If we remember her that way we Will remember her truly as she really was. And we will speak the truth if we say that her last action in taking her own life was no sin, but on the contrary, a final demonstration of the basic principle of her life, of her love and concern for others.
It is not for us to enquire into the wisdom of her act, or to judge, or to criticize. It is only for us to try to understand. It is for us only, as we stand here with the grief-stricken family of this blameless woman, the blameless husband, and the blameless son and the grieving sister – it is only for us to say to them that we, their friends and comrades, do understand. We stand here with our arms around them in sympathy and solidarity. And we entreat them: Dear friends, do not refuse to be comforted. Be rather comforted and consoled by the memory of all that Inger gave to you to all of us. We are all better for that, and our lives are brighter.
But even here, as we say farewell to Inger, we must not forget our duty. We must not forget that we are soldiers in the war for the liberation of humanity. We must remember, too, that Inger in her own way, in her own fashion, was also a soldier of the revolution. For that her grave, as the poet Heine said, should be marked not with a cross but with a sword. We must all try to do a little more now to make up for her loss and to honor her memory.

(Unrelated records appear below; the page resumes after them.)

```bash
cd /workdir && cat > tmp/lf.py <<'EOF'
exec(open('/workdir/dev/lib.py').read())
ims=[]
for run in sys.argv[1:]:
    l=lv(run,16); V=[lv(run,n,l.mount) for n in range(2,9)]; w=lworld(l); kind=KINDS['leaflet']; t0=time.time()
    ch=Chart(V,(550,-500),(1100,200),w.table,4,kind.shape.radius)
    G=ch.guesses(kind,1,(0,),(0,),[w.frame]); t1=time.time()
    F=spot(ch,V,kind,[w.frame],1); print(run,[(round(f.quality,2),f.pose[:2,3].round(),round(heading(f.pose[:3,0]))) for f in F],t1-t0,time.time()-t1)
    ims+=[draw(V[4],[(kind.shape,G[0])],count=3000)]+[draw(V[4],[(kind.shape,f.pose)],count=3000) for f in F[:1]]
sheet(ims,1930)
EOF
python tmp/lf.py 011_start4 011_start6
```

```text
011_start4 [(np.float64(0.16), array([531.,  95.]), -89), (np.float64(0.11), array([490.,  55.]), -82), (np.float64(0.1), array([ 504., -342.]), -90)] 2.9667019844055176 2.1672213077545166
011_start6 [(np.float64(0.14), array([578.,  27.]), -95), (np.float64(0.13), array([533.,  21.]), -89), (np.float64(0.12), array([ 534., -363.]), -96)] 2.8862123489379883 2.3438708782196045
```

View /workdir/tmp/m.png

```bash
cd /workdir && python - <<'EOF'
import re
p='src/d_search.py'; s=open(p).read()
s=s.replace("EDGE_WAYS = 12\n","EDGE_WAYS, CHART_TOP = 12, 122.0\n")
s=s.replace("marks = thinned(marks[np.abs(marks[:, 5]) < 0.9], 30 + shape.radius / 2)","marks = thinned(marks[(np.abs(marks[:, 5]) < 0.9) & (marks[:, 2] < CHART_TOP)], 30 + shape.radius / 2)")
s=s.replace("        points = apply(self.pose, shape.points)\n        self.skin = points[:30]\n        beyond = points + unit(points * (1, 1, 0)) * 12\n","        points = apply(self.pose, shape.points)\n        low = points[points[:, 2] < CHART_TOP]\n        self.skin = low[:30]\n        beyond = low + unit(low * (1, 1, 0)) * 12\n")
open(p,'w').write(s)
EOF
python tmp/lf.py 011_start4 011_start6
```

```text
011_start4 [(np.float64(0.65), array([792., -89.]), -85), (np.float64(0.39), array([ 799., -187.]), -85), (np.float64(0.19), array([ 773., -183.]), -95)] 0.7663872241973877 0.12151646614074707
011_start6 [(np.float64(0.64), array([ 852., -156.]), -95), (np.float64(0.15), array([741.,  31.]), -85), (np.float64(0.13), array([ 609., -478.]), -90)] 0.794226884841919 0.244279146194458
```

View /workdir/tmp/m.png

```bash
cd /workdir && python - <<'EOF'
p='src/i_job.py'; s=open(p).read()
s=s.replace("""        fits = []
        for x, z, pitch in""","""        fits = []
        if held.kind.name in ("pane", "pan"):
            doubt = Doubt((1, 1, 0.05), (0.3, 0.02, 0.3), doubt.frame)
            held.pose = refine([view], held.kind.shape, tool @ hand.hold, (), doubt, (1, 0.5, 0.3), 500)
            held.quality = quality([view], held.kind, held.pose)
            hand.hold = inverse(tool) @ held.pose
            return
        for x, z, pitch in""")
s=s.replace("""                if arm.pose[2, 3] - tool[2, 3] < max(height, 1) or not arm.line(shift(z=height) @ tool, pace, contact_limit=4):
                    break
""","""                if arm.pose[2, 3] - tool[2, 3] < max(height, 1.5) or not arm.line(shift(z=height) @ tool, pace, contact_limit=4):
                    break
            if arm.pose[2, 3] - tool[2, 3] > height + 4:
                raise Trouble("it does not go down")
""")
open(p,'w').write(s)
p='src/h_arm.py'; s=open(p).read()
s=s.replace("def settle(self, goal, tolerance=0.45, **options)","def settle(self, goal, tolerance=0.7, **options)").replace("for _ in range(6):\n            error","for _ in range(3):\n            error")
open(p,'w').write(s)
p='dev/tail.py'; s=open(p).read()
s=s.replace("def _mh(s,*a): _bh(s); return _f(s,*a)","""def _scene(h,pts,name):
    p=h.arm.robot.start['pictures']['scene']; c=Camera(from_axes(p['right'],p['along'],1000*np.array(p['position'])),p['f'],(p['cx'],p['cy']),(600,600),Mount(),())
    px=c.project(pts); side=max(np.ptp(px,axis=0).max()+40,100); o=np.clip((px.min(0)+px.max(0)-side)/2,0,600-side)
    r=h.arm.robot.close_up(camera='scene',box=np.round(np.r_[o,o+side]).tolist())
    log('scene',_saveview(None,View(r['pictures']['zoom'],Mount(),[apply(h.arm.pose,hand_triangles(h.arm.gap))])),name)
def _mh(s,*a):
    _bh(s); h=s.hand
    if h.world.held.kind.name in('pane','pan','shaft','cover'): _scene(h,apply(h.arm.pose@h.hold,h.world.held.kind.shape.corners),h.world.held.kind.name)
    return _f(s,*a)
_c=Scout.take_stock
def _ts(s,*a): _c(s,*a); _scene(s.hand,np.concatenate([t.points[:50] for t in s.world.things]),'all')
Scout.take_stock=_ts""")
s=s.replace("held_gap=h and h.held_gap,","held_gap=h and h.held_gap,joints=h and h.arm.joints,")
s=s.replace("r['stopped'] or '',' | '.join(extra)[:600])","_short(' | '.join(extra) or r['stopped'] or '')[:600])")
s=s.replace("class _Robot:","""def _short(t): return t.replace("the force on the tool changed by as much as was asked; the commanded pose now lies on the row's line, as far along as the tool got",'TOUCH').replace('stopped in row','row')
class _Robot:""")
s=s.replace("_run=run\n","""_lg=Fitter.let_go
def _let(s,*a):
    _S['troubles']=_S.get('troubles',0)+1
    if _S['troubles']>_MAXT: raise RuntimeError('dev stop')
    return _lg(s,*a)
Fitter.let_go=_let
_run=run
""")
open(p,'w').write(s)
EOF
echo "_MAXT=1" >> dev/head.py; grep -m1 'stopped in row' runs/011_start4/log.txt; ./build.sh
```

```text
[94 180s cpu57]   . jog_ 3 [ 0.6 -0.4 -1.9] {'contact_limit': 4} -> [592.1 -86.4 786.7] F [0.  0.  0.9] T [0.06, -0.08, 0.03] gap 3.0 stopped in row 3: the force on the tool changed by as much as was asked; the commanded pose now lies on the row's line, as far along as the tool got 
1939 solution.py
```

The strongest warrant for living is the sense of being needed. The world needs us; the party needs us. I venture to remind the stricken husband of this dear woman; I venture to remind him that for the old guard of the party, to which he and she both belong, duty is the first commandment. And when duty calls, even though they have been knocked to the earth and have to crawl on their hands and knees, the old guard will answer and obey.
We who have this philosophy dare to end even a funeral service on a martial note. We will say farewell now to this dear child who blessed out lives with her love. And then we will rise, all of us together, rise from the ashes of grief to go back to work, back to the battle.